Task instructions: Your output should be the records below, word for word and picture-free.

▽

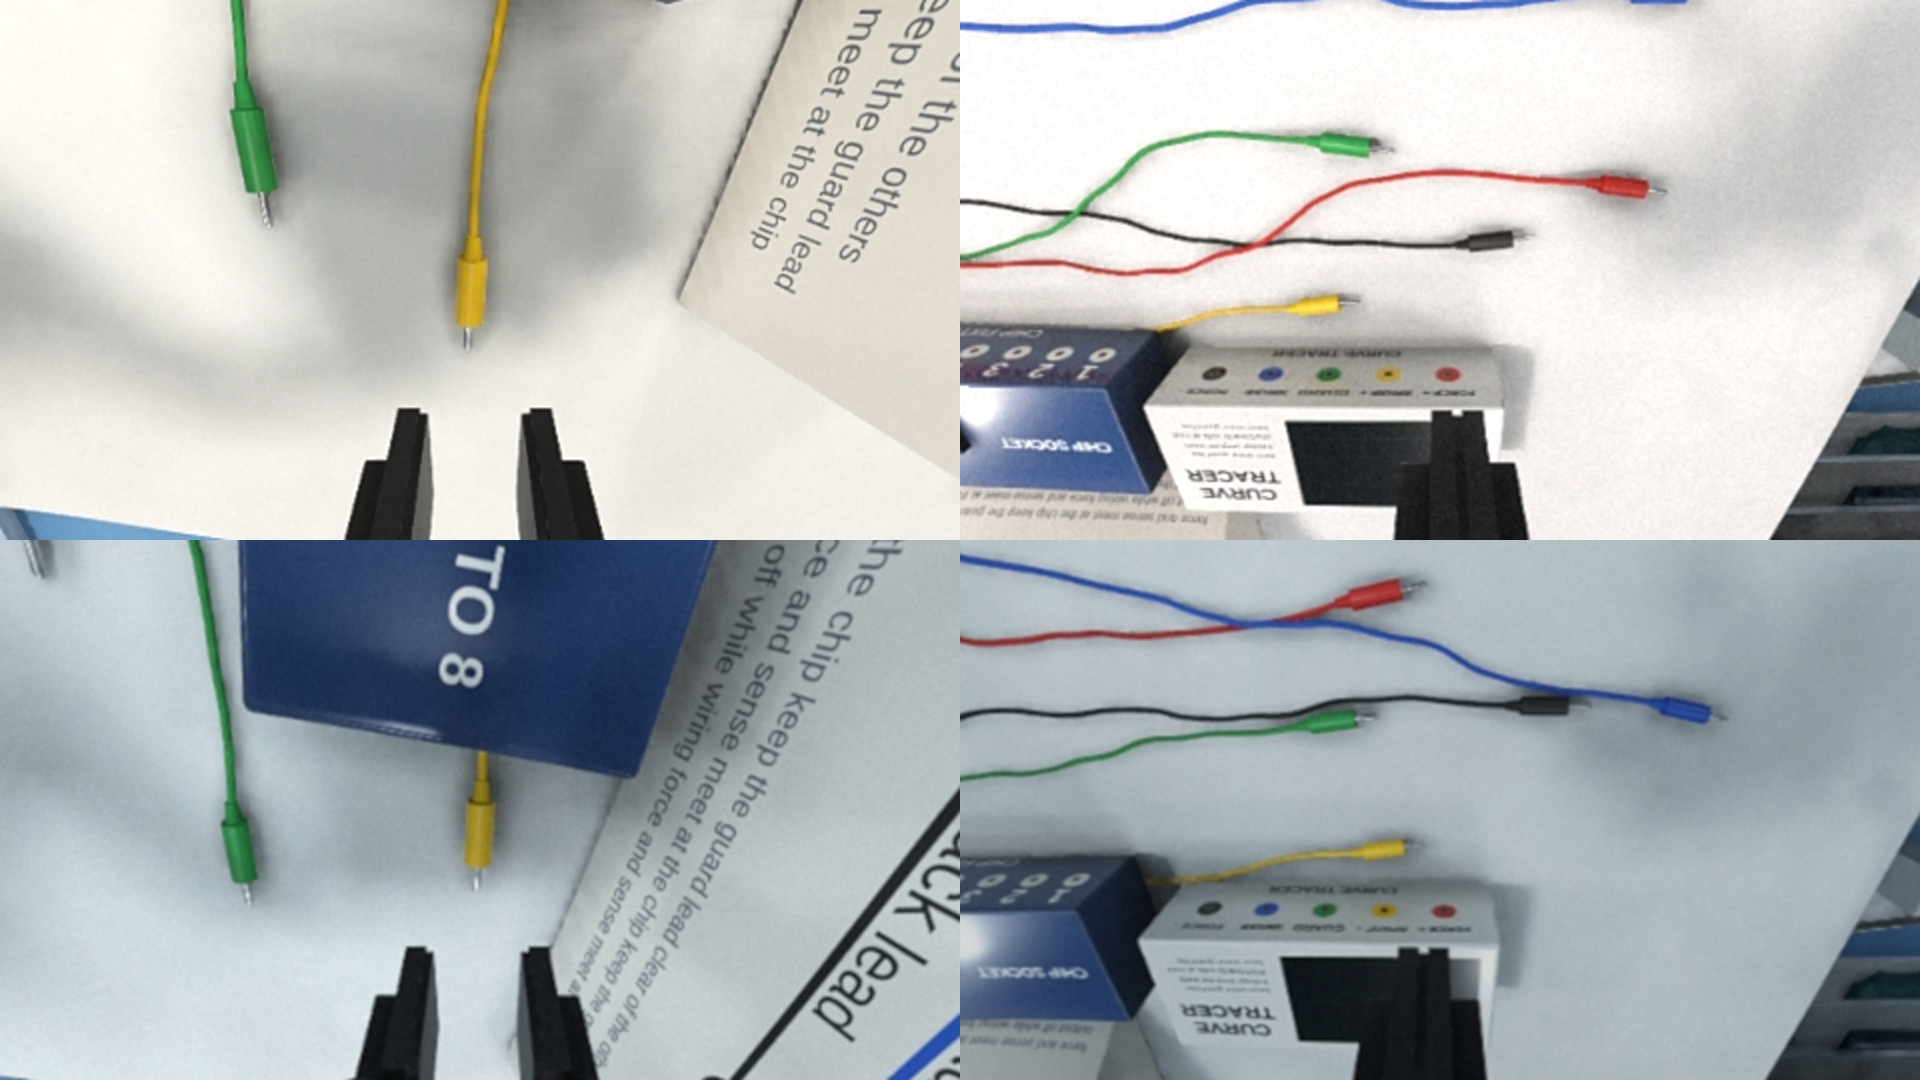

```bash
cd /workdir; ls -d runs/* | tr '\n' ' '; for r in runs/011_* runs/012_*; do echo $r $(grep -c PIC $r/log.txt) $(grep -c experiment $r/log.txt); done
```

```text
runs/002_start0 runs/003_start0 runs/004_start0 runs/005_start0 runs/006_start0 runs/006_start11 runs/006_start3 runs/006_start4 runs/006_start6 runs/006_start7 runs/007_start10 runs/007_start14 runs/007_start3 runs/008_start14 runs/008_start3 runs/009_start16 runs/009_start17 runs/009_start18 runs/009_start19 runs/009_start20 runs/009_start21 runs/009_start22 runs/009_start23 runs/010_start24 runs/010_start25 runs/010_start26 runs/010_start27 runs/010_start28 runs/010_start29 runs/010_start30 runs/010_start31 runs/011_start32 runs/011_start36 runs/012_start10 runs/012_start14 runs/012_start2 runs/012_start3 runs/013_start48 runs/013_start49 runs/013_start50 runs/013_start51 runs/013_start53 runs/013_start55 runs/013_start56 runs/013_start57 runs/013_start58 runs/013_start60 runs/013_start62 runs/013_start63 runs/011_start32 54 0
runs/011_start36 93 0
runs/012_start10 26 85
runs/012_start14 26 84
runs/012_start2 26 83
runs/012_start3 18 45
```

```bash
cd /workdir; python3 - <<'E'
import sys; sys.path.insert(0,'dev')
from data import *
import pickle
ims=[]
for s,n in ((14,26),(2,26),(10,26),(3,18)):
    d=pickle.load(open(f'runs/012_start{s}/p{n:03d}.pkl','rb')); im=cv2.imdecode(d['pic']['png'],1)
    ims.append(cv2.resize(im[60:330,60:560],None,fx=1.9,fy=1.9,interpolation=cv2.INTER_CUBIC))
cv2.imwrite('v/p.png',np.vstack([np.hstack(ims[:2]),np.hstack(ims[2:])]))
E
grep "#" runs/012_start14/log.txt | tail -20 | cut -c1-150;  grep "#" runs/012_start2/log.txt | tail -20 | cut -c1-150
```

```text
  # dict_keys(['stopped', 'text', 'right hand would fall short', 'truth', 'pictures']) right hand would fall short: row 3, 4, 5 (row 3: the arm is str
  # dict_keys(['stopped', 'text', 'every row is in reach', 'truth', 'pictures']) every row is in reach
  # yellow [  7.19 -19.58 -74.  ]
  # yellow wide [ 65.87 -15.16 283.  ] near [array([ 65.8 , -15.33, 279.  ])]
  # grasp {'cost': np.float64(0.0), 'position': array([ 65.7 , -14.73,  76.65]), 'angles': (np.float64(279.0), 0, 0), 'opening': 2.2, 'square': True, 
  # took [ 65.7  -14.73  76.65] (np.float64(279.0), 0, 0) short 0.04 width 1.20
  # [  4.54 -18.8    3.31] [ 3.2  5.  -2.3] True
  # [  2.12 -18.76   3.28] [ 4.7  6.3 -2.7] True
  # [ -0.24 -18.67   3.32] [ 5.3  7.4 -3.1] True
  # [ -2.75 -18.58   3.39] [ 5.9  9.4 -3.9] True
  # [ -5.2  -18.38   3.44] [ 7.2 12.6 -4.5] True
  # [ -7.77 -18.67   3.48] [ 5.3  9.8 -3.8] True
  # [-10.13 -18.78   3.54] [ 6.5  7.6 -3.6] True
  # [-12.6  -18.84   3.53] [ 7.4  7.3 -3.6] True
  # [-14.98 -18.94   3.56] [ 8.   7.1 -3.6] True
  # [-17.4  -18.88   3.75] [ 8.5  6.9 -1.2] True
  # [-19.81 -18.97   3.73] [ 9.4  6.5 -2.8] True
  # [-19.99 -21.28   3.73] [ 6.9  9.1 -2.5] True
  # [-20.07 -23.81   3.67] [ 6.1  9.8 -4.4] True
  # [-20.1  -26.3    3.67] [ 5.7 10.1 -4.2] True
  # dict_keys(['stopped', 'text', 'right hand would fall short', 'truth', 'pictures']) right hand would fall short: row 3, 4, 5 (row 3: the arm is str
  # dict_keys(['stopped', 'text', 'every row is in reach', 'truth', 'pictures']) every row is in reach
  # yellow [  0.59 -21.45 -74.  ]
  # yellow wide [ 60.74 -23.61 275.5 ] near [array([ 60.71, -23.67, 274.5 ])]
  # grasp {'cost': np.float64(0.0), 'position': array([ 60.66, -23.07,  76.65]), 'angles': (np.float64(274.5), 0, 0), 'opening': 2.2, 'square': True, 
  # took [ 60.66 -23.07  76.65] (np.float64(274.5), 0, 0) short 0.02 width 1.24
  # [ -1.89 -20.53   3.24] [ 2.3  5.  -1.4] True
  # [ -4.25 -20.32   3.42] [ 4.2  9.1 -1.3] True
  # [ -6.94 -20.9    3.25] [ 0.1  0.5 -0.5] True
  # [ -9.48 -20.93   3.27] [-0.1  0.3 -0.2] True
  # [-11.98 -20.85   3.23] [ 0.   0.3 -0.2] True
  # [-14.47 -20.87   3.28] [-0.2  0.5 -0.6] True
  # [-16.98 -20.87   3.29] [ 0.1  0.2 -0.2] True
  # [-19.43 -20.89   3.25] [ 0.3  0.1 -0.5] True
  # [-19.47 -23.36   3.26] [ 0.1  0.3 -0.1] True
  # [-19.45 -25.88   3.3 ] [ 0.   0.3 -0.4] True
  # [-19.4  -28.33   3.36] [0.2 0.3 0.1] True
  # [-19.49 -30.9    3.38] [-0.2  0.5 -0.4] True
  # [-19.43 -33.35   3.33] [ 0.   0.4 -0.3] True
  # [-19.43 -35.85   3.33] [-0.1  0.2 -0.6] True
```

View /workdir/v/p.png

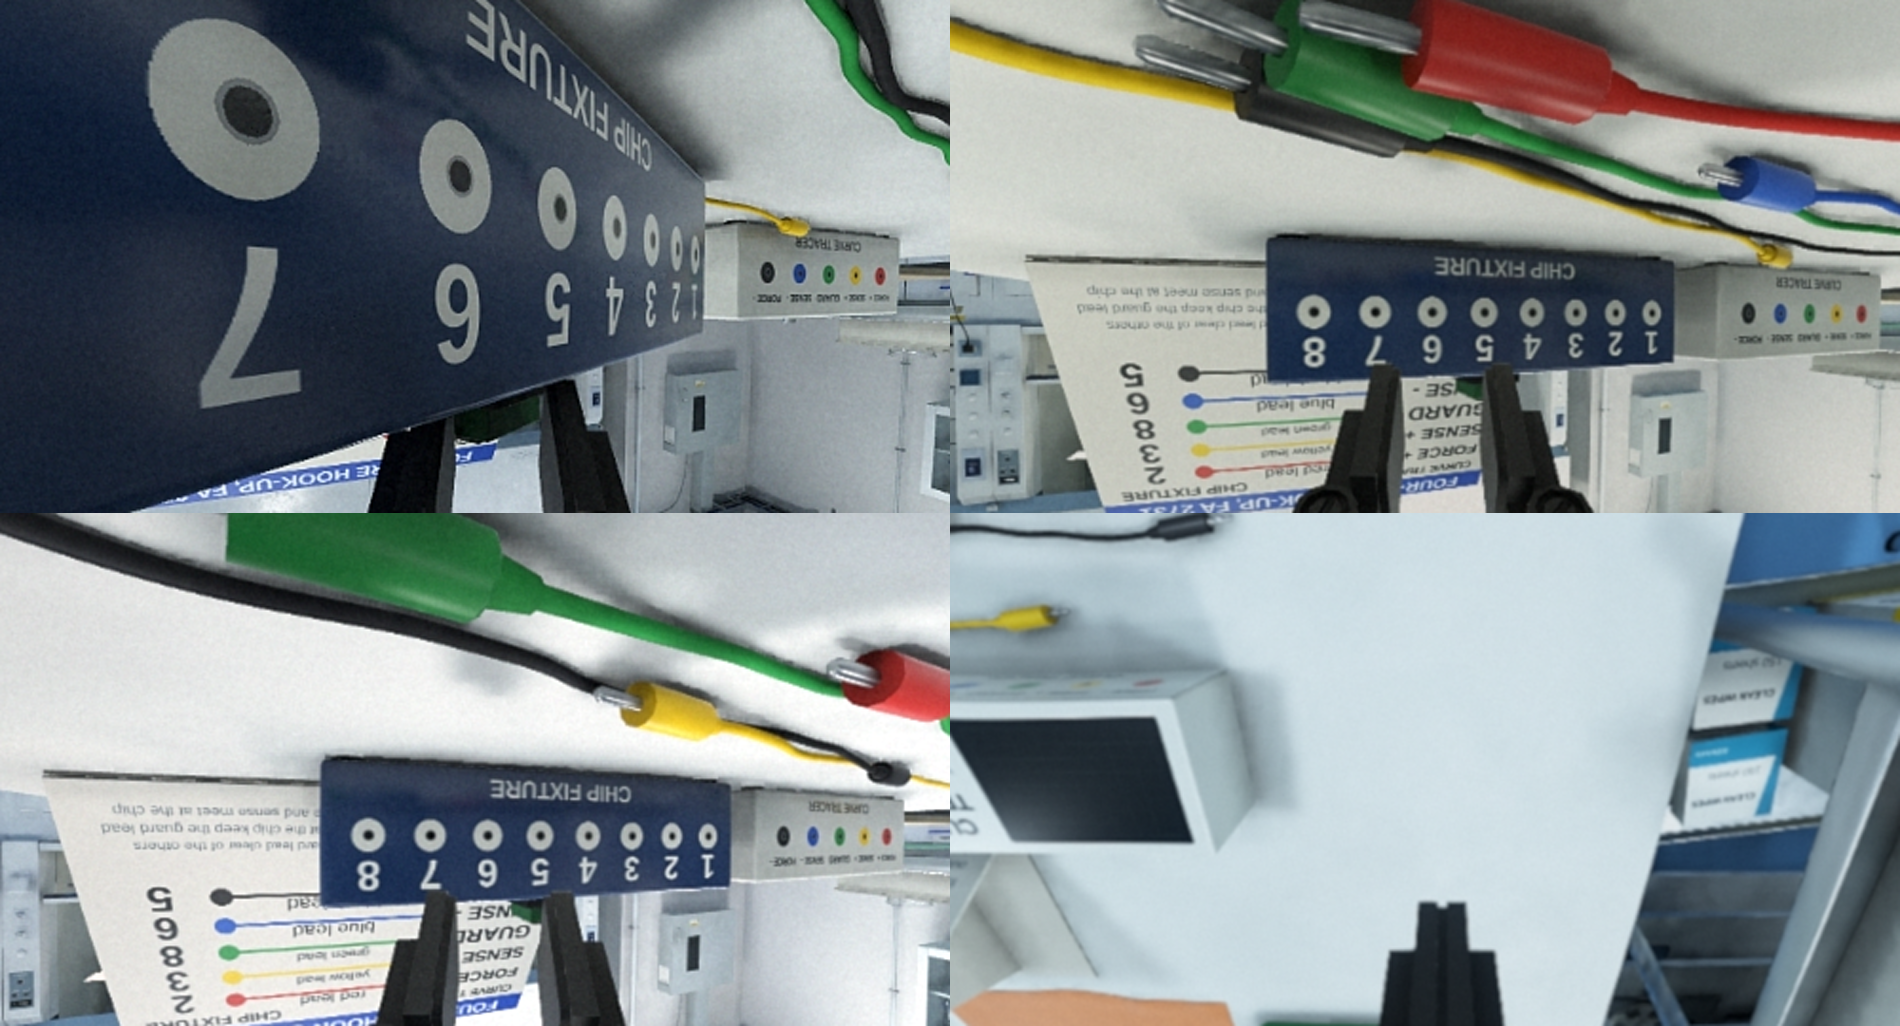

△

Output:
```bash
cd /workdir; ls -d runs/* | tr '\n' ' '; for r in runs/011_* runs/012_*; do echo $r $(grep -c PIC $r/log.txt) $(grep -c experiment $r/log.txt); done
```

```text
runs/002_start0 runs/003_start0 runs/004_start0 runs/005_start0 runs/006_start0 runs/006_start11 runs/006_start3 runs/006_start4 runs/006_start6 runs/006_start7 runs/007_start10 runs/007_start14 runs/007_start3 runs/008_start14 runs/008_start3 runs/009_start16 runs/009_start17 runs/009_start18 runs/009_start19 runs/009_start20 runs/009_start21 runs/009_start22 runs/009_start23 runs/010_start24 runs/010_start25 runs/010_start26 runs/010_start27 runs/010_start28 runs/010_start29 runs/010_start30 runs/010_start31 runs/011_start32 runs/011_start36 runs/012_start10 runs/012_start14 runs/012_start2 runs/012_start3 runs/013_start48 runs/013_start49 runs/013_start50 runs/013_start51 runs/013_start53 runs/013_start55 runs/013_start56 runs/013_start57 runs/013_start58 runs/013_start60 runs/013_start62 runs/013_start63 runs/011_start32 54 0
runs/011_start36 93 0
runs/012_start10 26 85
runs/012_start14 26 84
runs/012_start2 26 83
runs/012_start3 18 45
```

```bash
cd /workdir; python3 - <<'E'
import sys; sys.path.insert(0,'dev')
from data import *
import pickle
ims=[]
for s,n in ((14,26),(2,26),(10,26),(3,18)):
    d=pickle.load(open(f'runs/012_start{s}/p{n:03d}.pkl','rb')); im=cv2.imdecode(d['pic']['png'],1)
    ims.append(cv2.resize(im[60:330,60:560],None,fx=1.9,fy=1.9,interpolation=cv2.INTER_CUBIC))
cv2.imwrite('v/p.png',np.vstack([np.hstack(ims[:2]),np.hstack(ims[2:])]))
E
grep "#" runs/012_start14/log.txt | tail -20 | cut -c1-150;  grep "#" runs/012_start2/log.txt | tail -20 | cut -c1-150
```

```text
  # dict_keys(['stopped', 'text', 'right hand would fall short', 'truth', 'pictures']) right hand would fall short: row 3, 4, 5 (row 3: the arm is str
  # dict_keys(['stopped', 'text', 'every row is in reach', 'truth', 'pictures']) every row is in reach
  # yellow [  7.19 -19.58 -74.  ]
  # yellow wide [ 65.87 -15.16 283.  ] near [array([ 65.8 , -15.33, 279.  ])]
  # grasp {'cost': np.float64(0.0), 'position': array([ 65.7 , -14.73,  76.65]), 'angles': (np.float64(279.0), 0, 0), 'opening': 2.2, 'square': True, 
  # took [ 65.7  -14.73  76.65] (np.float64(279.0), 0, 0) short 0.04 width 1.20
  # [  4.54 -18.8    3.31] [ 3.2  5.  -2.3] True
  # [  2.12 -18.76   3.28] [ 4.7  6.3 -2.7] True
  # [ -0.24 -18.67   3.32] [ 5.3  7.4 -3.1] True
  # [ -2.75 -18.58   3.39] [ 5.9  9.4 -3.9] True
  # [ -5.2  -18.38   3.44] [ 7.2 12.6 -4.5] True
  # [ -7.77 -18.67   3.48] [ 5.3  9.8 -3.8] True
  # [-10.13 -18.78   3.54] [ 6.5  7.6 -3.6] True
  # [-12.6  -18.84   3.53] [ 7.4  7.3 -3.6] True
  # [-14.98 -18.94   3.56] [ 8.   7.1 -3.6] True
  # [-17.4  -18.88   3.75] [ 8.5  6.9 -1.2] True
  # [-19.81 -18.97   3.73] [ 9.4  6.5 -2.8] True
  # [-19.99 -21.28   3.73] [ 6.9  9.1 -2.5] True
  # [-20.07 -23.81   3.67] [ 6.1  9.8 -4.4] True
  # [-20.1  -26.3    3.67] [ 5.7 10.1 -4.2] True
  # dict_keys(['stopped', 'text', 'right hand would fall short', 'truth', 'pictures']) right hand would fall short: row 3, 4, 5 (row 3: the arm is str
  # dict_keys(['stopped', 'text', 'every row is in reach', 'truth', 'pictures']) every row is in reach
  # yellow [  0.59 -21.45 -74.  ]
  # yellow wide [ 60.74 -23.61 275.5 ] near [array([ 60.71, -23.67, 274.5 ])]
  # grasp {'cost': np.float64(0.0), 'position': array([ 60.66, -23.07,  76.65]), 'angles': (np.float64(274.5), 0, 0), 'opening': 2.2, 'square': True, 
  # took [ 60.66 -23.07  76.65] (np.float64(274.5), 0, 0) short 0.02 width 1.24
  # [ -1.89 -20.53   3.24] [ 2.3  5.  -1.4] True
  # [ -4.25 -20.32   3.42] [ 4.2  9.1 -1.3] True
  # [ -6.94 -20.9    3.25] [ 0.1  0.5 -0.5] True
  # [ -9.48 -20.93   3.27] [-0.1  0.3 -0.2] True
  # [-11.98 -20.85   3.23] [ 0.   0.3 -0.2] True
  # [-14.47 -20.87   3.28] [-0.2  0.5 -0.6] True
  # [-16.98 -20.87   3.29] [ 0.1  0.2 -0.2] True
  # [-19.43 -20.89   3.25] [ 0.3  0.1 -0.5] True
  # [-19.47 -23.36   3.26] [ 0.1  0.3 -0.1] True
  # [-19.45 -25.88   3.3 ] [ 0.   0.3 -0.4] True
  # [-19.4  -28.33   3.36] [0.2 0.3 0.1] True
  # [-19.49 -30.9    3.38] [-0.2  0.5 -0.4] True
  # [-19.43 -33.35   3.33] [ 0.   0.4 -0.3] True
  # [-19.43 -35.85   3.33] [-0.1  0.2 -0.6] True
```

View /workdir/v/p.png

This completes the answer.